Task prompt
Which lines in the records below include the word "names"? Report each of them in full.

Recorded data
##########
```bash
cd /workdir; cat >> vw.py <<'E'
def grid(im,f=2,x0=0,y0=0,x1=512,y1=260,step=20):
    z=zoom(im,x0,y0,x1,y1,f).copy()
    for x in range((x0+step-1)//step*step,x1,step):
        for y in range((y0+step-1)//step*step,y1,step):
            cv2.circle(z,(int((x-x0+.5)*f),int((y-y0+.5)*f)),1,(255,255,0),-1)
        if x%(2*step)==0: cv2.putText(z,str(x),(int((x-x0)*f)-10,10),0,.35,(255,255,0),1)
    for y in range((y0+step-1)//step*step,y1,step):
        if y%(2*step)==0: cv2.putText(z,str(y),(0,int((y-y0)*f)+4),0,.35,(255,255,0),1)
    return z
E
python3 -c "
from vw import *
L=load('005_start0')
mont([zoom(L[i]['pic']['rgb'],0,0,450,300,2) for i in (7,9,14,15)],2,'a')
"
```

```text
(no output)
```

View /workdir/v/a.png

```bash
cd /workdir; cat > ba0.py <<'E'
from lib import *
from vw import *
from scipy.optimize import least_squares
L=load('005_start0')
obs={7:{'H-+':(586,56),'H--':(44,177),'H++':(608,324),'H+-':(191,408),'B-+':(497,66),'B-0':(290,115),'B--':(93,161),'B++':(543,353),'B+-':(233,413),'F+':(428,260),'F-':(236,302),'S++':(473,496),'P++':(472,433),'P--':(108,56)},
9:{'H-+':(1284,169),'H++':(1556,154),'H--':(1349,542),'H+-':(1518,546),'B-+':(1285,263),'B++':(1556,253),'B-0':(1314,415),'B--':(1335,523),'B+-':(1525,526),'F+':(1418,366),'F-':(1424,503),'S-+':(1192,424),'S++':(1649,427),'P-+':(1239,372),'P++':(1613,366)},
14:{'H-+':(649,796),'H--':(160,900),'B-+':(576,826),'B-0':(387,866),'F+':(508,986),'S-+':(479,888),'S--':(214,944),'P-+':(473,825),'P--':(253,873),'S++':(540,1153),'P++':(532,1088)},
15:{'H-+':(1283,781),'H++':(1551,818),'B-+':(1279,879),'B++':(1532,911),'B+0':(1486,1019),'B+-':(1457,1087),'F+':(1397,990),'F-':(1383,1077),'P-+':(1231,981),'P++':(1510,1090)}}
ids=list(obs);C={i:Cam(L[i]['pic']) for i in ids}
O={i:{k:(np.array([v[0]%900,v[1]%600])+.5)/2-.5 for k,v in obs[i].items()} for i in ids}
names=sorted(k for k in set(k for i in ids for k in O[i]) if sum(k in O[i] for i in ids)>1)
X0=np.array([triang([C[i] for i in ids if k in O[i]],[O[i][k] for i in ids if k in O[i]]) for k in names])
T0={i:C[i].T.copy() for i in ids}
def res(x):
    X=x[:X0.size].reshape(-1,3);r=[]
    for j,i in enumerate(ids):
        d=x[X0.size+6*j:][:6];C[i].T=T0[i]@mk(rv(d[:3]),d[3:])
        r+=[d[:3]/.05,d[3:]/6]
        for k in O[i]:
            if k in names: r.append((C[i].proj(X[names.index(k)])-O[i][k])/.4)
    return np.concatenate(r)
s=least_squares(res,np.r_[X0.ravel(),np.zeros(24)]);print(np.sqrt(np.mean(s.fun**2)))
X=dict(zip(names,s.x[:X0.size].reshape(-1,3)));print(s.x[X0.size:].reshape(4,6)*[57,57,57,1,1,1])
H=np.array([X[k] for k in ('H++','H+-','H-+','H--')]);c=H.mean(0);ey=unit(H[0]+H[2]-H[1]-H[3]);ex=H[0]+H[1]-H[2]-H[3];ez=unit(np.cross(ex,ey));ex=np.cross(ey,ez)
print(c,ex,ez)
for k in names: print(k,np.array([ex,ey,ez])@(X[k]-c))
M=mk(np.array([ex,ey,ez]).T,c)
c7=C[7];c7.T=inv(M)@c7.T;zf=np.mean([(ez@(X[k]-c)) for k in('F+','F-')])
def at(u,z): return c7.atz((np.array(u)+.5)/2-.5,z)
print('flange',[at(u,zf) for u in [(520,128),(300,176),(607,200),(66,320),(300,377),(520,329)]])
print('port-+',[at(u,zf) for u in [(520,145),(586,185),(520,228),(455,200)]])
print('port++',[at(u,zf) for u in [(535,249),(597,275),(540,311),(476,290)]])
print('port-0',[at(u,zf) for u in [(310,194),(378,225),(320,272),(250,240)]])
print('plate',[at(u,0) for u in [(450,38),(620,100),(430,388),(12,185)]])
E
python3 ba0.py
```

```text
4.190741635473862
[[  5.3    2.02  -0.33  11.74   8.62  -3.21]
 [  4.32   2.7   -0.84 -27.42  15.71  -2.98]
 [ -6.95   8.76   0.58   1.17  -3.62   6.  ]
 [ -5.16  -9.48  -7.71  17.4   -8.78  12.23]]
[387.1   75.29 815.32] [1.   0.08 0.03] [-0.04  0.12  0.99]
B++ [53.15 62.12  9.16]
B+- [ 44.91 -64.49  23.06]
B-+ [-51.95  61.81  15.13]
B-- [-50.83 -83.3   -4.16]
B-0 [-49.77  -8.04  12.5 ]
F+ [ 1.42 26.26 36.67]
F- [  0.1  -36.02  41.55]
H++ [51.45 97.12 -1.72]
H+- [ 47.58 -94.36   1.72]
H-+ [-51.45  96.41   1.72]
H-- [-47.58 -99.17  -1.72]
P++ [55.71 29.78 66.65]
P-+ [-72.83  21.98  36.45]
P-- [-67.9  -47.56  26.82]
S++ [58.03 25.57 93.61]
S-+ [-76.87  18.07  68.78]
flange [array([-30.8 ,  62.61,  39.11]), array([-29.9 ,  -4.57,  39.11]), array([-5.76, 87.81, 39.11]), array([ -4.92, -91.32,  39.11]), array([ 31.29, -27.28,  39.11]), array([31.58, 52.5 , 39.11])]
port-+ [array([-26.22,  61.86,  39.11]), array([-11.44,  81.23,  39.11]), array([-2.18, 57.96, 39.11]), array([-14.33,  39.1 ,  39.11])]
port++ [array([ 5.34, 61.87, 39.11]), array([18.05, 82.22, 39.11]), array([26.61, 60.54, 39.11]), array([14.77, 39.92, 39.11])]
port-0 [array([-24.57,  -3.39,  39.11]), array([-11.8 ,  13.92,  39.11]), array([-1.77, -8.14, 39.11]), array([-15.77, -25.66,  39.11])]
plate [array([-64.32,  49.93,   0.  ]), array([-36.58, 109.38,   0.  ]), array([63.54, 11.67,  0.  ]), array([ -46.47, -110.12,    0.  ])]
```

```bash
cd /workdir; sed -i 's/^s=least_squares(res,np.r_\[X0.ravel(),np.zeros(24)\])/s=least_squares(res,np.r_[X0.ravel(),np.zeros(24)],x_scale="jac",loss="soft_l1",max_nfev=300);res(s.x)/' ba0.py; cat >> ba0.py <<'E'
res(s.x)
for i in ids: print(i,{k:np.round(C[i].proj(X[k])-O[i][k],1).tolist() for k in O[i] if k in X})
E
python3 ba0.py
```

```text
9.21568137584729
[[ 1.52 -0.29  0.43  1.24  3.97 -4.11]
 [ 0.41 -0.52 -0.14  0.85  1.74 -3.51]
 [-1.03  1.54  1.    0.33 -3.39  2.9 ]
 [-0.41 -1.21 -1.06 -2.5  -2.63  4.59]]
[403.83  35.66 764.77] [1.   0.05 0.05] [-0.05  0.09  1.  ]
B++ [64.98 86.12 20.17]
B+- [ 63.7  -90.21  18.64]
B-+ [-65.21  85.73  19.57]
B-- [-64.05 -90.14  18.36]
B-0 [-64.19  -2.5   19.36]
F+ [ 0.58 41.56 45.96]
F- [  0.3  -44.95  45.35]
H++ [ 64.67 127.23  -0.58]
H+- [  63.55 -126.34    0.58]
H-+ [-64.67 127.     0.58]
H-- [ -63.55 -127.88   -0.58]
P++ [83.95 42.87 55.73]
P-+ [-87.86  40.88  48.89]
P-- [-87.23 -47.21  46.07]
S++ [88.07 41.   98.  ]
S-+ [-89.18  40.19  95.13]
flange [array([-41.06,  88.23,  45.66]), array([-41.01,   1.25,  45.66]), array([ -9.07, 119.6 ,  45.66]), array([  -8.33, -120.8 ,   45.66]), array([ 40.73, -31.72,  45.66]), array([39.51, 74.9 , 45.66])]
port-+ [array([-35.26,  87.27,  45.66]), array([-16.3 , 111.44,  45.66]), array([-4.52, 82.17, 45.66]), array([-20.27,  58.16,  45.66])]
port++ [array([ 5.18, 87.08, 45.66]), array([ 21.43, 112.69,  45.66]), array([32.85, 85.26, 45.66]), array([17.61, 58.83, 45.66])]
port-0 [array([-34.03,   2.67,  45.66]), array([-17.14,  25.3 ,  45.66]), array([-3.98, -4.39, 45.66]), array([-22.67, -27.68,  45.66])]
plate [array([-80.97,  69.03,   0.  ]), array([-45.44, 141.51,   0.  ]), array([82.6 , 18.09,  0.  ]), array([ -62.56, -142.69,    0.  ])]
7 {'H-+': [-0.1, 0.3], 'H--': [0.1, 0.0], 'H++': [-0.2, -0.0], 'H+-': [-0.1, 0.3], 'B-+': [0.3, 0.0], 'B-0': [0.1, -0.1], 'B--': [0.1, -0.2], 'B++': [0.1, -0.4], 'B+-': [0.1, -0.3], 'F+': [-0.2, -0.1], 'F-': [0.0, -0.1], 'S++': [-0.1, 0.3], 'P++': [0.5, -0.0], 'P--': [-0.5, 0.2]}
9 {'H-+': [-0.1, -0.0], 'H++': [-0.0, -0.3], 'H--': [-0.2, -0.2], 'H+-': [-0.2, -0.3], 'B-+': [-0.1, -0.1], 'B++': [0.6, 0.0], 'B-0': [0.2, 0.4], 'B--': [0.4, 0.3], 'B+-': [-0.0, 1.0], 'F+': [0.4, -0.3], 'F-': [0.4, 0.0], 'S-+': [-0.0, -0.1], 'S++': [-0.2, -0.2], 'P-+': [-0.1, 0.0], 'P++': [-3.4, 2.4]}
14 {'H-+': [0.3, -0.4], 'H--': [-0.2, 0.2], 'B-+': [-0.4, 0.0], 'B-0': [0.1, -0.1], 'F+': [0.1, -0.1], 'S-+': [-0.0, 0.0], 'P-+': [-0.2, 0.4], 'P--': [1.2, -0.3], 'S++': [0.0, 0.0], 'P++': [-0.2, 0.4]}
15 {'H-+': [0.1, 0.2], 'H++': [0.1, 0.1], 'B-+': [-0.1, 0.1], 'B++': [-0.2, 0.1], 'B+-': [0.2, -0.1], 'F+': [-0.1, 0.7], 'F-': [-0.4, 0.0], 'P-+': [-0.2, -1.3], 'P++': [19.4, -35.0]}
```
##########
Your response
names=sorted(k for k in set(k for i in ids for k in O[i]) if sum(k in O[i] for i in ids)>1)
X0=np.array([triang([C[i] for i in ids if k in O[i]],[O[i][k] for i in ids if k in O[i]]) for k in names])
            if k in names: r.append((C[i].proj(X[names.index(k)])-O[i][k])/.4)
X=dict(zip(names,s.x[:X0.size].reshape(-1,3)));print(s.x[X0.size:].reshape(4,6)*[57,57,57,1,1,1])
for k in names: print(k,np.array([ex,ey,ez])@(X[k]-c))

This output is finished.